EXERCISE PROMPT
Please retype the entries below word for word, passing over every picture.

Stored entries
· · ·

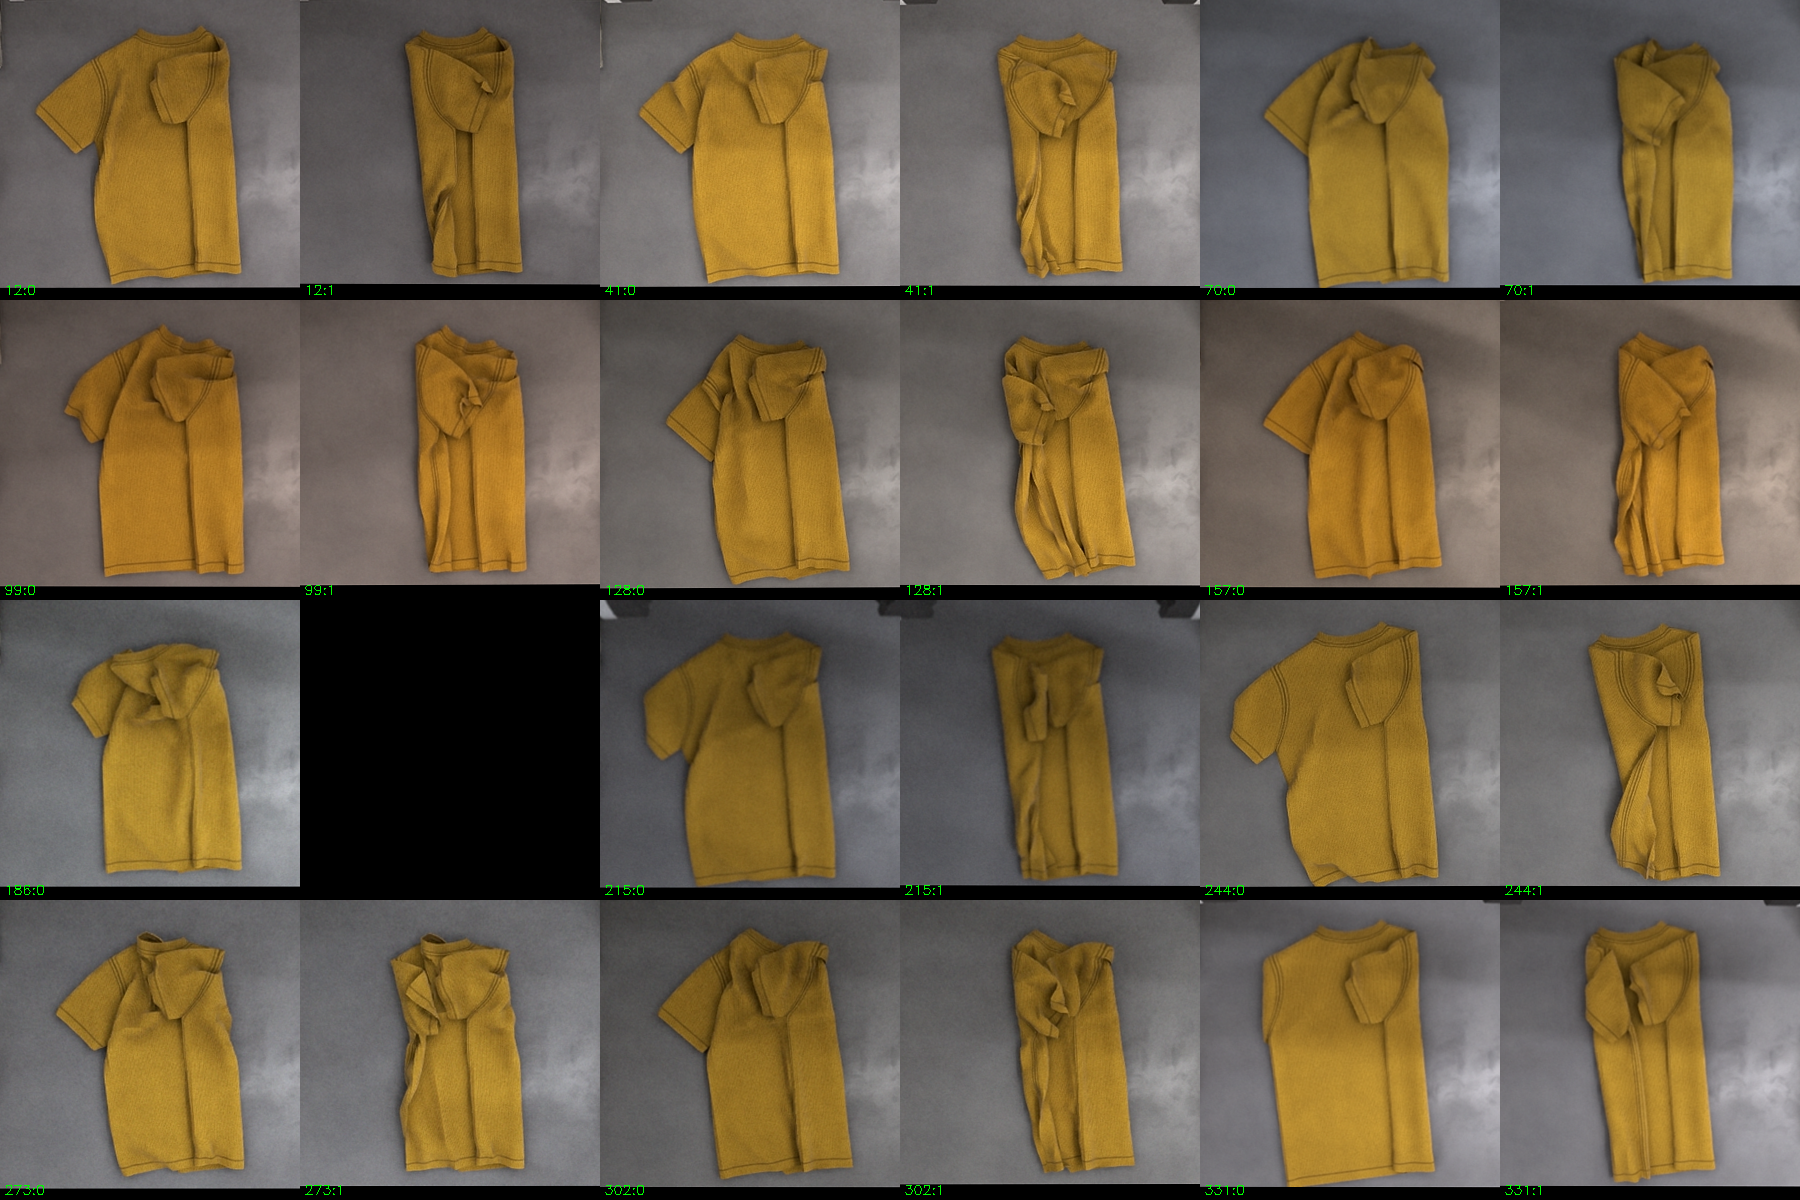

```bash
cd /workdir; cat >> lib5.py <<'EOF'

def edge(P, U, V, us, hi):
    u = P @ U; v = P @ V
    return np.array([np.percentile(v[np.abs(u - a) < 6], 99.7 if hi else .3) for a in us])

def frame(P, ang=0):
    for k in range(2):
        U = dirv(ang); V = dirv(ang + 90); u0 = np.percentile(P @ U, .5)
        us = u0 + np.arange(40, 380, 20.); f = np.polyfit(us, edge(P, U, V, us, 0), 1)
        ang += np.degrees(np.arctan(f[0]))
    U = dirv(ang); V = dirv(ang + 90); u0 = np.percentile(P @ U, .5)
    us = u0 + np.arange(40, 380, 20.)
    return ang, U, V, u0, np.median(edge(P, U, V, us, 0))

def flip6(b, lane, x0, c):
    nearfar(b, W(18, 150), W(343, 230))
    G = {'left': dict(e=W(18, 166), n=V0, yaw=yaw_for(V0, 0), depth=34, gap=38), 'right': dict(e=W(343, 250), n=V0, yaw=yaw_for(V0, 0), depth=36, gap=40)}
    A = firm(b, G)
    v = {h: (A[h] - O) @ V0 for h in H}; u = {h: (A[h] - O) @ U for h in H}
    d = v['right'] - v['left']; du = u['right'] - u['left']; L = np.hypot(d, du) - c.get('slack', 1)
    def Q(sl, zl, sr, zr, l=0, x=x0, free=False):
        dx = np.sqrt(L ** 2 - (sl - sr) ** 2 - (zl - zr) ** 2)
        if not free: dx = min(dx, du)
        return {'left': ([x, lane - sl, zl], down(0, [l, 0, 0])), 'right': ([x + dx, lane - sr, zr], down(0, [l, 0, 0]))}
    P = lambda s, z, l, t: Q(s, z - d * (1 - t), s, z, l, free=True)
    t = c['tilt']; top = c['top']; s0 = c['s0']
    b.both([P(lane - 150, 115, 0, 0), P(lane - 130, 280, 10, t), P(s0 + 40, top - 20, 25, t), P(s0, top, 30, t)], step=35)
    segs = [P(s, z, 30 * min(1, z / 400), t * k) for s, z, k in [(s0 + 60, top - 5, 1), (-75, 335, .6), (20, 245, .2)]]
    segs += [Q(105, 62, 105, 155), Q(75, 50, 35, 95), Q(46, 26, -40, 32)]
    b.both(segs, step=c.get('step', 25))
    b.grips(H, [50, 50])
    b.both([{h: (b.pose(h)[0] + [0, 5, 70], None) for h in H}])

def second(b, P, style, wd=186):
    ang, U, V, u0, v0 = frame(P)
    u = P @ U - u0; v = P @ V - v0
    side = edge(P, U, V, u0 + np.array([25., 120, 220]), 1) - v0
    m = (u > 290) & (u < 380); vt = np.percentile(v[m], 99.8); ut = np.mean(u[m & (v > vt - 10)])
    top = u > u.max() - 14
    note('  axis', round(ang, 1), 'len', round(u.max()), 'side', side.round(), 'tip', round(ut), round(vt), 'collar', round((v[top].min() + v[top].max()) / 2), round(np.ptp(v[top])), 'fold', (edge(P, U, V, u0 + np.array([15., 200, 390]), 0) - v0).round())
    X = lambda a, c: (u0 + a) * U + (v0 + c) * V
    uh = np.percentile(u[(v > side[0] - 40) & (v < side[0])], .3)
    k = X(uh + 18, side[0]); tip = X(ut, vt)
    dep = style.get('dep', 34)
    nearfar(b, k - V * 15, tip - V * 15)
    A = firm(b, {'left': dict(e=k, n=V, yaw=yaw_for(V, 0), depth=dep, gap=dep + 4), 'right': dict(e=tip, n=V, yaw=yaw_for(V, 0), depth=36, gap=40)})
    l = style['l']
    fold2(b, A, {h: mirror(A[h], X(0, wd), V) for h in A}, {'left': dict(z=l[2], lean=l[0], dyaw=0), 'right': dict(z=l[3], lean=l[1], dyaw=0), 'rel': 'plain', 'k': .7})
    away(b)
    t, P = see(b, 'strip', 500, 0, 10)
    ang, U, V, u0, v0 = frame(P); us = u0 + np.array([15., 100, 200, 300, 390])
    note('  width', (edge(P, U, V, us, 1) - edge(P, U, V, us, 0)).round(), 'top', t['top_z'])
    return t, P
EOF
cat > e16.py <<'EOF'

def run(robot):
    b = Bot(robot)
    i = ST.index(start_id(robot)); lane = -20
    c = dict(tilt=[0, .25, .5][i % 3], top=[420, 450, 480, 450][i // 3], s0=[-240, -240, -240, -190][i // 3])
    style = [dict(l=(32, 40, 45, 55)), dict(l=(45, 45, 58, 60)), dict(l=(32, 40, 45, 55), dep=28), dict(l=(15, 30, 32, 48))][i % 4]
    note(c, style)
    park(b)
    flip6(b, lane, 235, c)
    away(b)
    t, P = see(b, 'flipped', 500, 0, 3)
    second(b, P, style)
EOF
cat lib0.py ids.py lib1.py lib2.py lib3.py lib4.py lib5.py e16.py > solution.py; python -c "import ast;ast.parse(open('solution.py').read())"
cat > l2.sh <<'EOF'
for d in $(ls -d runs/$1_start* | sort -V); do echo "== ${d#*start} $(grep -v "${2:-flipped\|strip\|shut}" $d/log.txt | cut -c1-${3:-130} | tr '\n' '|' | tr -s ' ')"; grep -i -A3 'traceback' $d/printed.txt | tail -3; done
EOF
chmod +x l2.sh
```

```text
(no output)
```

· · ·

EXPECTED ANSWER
```bash
cd /workdir; cat >> lib5.py <<'EOF'

def edge(P, U, V, us, hi):
    u = P @ U; v = P @ V
    return np.array([np.percentile(v[np.abs(u - a) < 6], 99.7 if hi else .3) for a in us])

def frame(P, ang=0):
    for k in range(2):
        U = dirv(ang); V = dirv(ang + 90); u0 = np.percentile(P @ U, .5)
        us = u0 + np.arange(40, 380, 20.); f = np.polyfit(us, edge(P, U, V, us, 0), 1)
        ang += np.degrees(np.arctan(f[0]))
    U = dirv(ang); V = dirv(ang + 90); u0 = np.percentile(P @ U, .5)
    us = u0 + np.arange(40, 380, 20.)
    return ang, U, V, u0, np.median(edge(P, U, V, us, 0))

def flip6(b, lane, x0, c):
    nearfar(b, W(18, 150), W(343, 230))
    G = {'left': dict(e=W(18, 166), n=V0, yaw=yaw_for(V0, 0), depth=34, gap=38), 'right': dict(e=W(343, 250), n=V0, yaw=yaw_for(V0, 0), depth=36, gap=40)}
    A = firm(b, G)
    v = {h: (A[h] - O) @ V0 for h in H}; u = {h: (A[h] - O) @ U for h in H}
    d = v['right'] - v['left']; du = u['right'] - u['left']; L = np.hypot(d, du) - c.get('slack', 1)
    def Q(sl, zl, sr, zr, l=0, x=x0, free=False):
        dx = np.sqrt(L ** 2 - (sl - sr) ** 2 - (zl - zr) ** 2)
        if not free: dx = min(dx, du)
        return {'left': ([x, lane - sl, zl], down(0, [l, 0, 0])), 'right': ([x + dx, lane - sr, zr], down(0, [l, 0, 0]))}
    P = lambda s, z, l, t: Q(s, z - d * (1 - t), s, z, l, free=True)
    t = c['tilt']; top = c['top']; s0 = c['s0']
    b.both([P(lane - 150, 115, 0, 0), P(lane - 130, 280, 10, t), P(s0 + 40, top - 20, 25, t), P(s0, top, 30, t)], step=35)
    segs = [P(s, z, 30 * min(1, z / 400), t * k) for s, z, k in [(s0 + 60, top - 5, 1), (-75, 335, .6), (20, 245, .2)]]
    segs += [Q(105, 62, 105, 155), Q(75, 50, 35, 95), Q(46, 26, -40, 32)]
    b.both(segs, step=c.get('step', 25))
    b.grips(H, [50, 50])
    b.both([{h: (b.pose(h)[0] + [0, 5, 70], None) for h in H}])

def second(b, P, style, wd=186):
    ang, U, V, u0, v0 = frame(P)
    u = P @ U - u0; v = P @ V - v0
    side = edge(P, U, V, u0 + np.array([25., 120, 220]), 1) - v0
    m = (u > 290) & (u < 380); vt = np.percentile(v[m], 99.8); ut = np.mean(u[m & (v > vt - 10)])
    top = u > u.max() - 14
    note('  axis', round(ang, 1), 'len', round(u.max()), 'side', side.round(), 'tip', round(ut), round(vt), 'collar', round((v[top].min() + v[top].max()) / 2), round(np.ptp(v[top])), 'fold', (edge(P, U, V, u0 + np.array([15., 200, 390]), 0) - v0).round())
    X = lambda a, c: (u0 + a) * U + (v0 + c) * V
    uh = np.percentile(u[(v > side[0] - 40) & (v < side[0])], .3)
    k = X(uh + 18, side[0]); tip = X(ut, vt)
    dep = style.get('dep', 34)
    nearfar(b, k - V * 15, tip - V * 15)
    A = firm(b, {'left': dict(e=k, n=V, yaw=yaw_for(V, 0), depth=dep, gap=dep + 4), 'right': dict(e=tip, n=V, yaw=yaw_for(V, 0), depth=36, gap=40)})
    l = style['l']
    fold2(b, A, {h: mirror(A[h], X(0, wd), V) for h in A}, {'left': dict(z=l[2], lean=l[0], dyaw=0), 'right': dict(z=l[3], lean=l[1], dyaw=0), 'rel': 'plain', 'k': .7})
    away(b)
    t, P = see(b, 'strip', 500, 0, 10)
    ang, U, V, u0, v0 = frame(P); us = u0 + np.array([15., 100, 200, 300, 390])
    note('  width', (edge(P, U, V, us, 1) - edge(P, U, V, us, 0)).round(), 'top', t['top_z'])
    return t, P
EOF
cat > e16.py <<'EOF'

def run(robot):
    b = Bot(robot)
    i = ST.index(start_id(robot)); lane = -20
    c = dict(tilt=[0, .25, .5][i % 3], top=[420, 450, 480, 450][i // 3], s0=[-240, -240, -240, -190][i // 3])
    style = [dict(l=(32, 40, 45, 55)), dict(l=(45, 45, 58, 60)), dict(l=(32, 40, 45, 55), dep=28), dict(l=(15, 30, 32, 48))][i % 4]
    note(c, style)
    park(b)
    flip6(b, lane, 235, c)
    away(b)
    t, P = see(b, 'flipped', 500, 0, 3)
    second(b, P, style)
EOF
cat lib0.py ids.py lib1.py lib2.py lib3.py lib4.py lib5.py e16.py > solution.py; python -c "import ast;ast.parse(open('solution.py').read())"
cat > l2.sh <<'EOF'
for d in $(ls -d runs/$1_start* | sort -V); do echo "== ${d#*start} $(grep -v "${2:-flipped\|strip\|shut}" $d/log.txt | cut -c1-${3:-130} | tr '\n' '|' | tr -s ' ')"; grep -i -A3 'traceback' $d/printed.txt | tail -3; done
EOF
chmod +x l2.sh
```

```text
(no output)
```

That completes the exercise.